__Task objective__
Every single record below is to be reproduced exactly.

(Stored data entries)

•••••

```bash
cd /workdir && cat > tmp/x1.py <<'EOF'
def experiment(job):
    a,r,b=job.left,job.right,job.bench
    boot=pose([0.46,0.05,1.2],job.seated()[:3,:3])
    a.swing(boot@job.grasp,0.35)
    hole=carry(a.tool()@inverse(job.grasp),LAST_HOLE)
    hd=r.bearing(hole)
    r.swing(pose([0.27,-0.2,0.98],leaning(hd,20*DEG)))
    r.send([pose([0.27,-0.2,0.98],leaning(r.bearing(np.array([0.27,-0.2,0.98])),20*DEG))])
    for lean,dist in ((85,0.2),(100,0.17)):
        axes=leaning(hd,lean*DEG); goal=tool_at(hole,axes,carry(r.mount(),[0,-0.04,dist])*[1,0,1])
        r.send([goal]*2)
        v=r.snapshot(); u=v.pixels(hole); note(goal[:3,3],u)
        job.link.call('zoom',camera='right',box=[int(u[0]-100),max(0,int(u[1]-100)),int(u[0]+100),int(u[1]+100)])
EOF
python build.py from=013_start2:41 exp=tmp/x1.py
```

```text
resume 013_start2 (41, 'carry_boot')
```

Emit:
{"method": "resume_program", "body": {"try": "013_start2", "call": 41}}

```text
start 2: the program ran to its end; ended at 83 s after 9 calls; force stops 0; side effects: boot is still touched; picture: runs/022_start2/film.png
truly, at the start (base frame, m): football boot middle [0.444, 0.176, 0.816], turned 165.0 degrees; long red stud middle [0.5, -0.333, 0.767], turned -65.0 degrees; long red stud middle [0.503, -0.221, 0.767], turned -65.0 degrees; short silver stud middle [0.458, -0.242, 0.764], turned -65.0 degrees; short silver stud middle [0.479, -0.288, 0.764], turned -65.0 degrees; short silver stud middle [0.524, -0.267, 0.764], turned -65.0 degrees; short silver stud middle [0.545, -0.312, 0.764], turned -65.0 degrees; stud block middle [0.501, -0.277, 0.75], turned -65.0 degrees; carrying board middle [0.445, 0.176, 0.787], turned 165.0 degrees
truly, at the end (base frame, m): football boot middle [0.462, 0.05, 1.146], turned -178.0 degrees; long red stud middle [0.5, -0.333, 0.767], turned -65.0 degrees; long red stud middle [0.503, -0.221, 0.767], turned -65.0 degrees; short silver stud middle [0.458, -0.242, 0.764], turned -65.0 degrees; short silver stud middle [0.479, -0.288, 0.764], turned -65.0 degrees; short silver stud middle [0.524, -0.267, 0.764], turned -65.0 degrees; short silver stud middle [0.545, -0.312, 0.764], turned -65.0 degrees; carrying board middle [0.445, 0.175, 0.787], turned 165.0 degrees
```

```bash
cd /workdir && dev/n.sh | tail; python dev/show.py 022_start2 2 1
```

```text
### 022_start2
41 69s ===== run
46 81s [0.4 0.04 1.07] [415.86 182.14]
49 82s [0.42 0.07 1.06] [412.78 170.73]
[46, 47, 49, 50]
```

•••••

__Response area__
```bash
cd /workdir && cat > tmp/x1.py <<'EOF'
def experiment(job):
    a,r,b=job.left,job.right,job.bench
    boot=pose([0.46,0.05,1.2],job.seated()[:3,:3])
    a.swing(boot@job.grasp,0.35)
    hole=carry(a.tool()@inverse(job.grasp),LAST_HOLE)
    hd=r.bearing(hole)
    r.swing(pose([0.27,-0.2,0.98],leaning(hd,20*DEG)))
    r.send([pose([0.27,-0.2,0.98],leaning(r.bearing(np.array([0.27,-0.2,0.98])),20*DEG))])
    for lean,dist in ((85,0.2),(100,0.17)):
        axes=leaning(hd,lean*DEG); goal=tool_at(hole,axes,carry(r.mount(),[0,-0.04,dist])*[1,0,1])
        r.send([goal]*2)
        v=r.snapshot(); u=v.pixels(hole); note(goal[:3,3],u)
        job.link.call('zoom',camera='right',box=[int(u[0]-100),max(0,int(u[1]-100)),int(u[0]+100),int(u[1]+100)])
EOF
python build.py from=013_start2:41 exp=tmp/x1.py
```

```text
resume 013_start2 (41, 'carry_boot')
```

Emit:
{"method": "resume_program", "body": {"try": "013_start2", "call": 41}}

```text
start 2: the program ran to its end; ended at 83 s after 9 calls; force stops 0; side effects: boot is still touched; picture: runs/022_start2/film.png
truly, at the start (base frame, m): football boot middle [0.444, 0.176, 0.816], turned 165.0 degrees; long red stud middle [0.5, -0.333, 0.767], turned -65.0 degrees; long red stud middle [0.503, -0.221, 0.767], turned -65.0 degrees; short silver stud middle [0.458, -0.242, 0.764], turned -65.0 degrees; short silver stud middle [0.479, -0.288, 0.764], turned -65.0 degrees; short silver stud middle [0.524, -0.267, 0.764], turned -65.0 degrees; short silver stud middle [0.545, -0.312, 0.764], turned -65.0 degrees; stud block middle [0.501, -0.277, 0.75], turned -65.0 degrees; carrying board middle [0.445, 0.176, 0.787], turned 165.0 degrees
truly, at the end (base frame, m): football boot middle [0.462, 0.05, 1.146], turned -178.0 degrees; long red stud middle [0.5, -0.333, 0.767], turned -65.0 degrees; long red stud middle [0.503, -0.221, 0.767], turned -65.0 degrees; short silver stud middle [0.458, -0.242, 0.764], turned -65.0 degrees; short silver stud middle [0.479, -0.288, 0.764], turned -65.0 degrees; short silver stud middle [0.524, -0.267, 0.764], turned -65.0 degrees; short silver stud middle [0.545, -0.312, 0.764], turned -65.0 degrees; carrying board middle [0.445, 0.175, 0.787], turned 165.0 degrees
```

```bash
cd /workdir && dev/n.sh | tail; python dev/show.py 022_start2 2 1
```

```text
### 022_start2
41 69s ===== run
46 81s [0.4 0.04 1.07] [415.86 182.14]
49 82s [0.42 0.07 1.06] [412.78 170.73]
[46, 47, 49, 50]
```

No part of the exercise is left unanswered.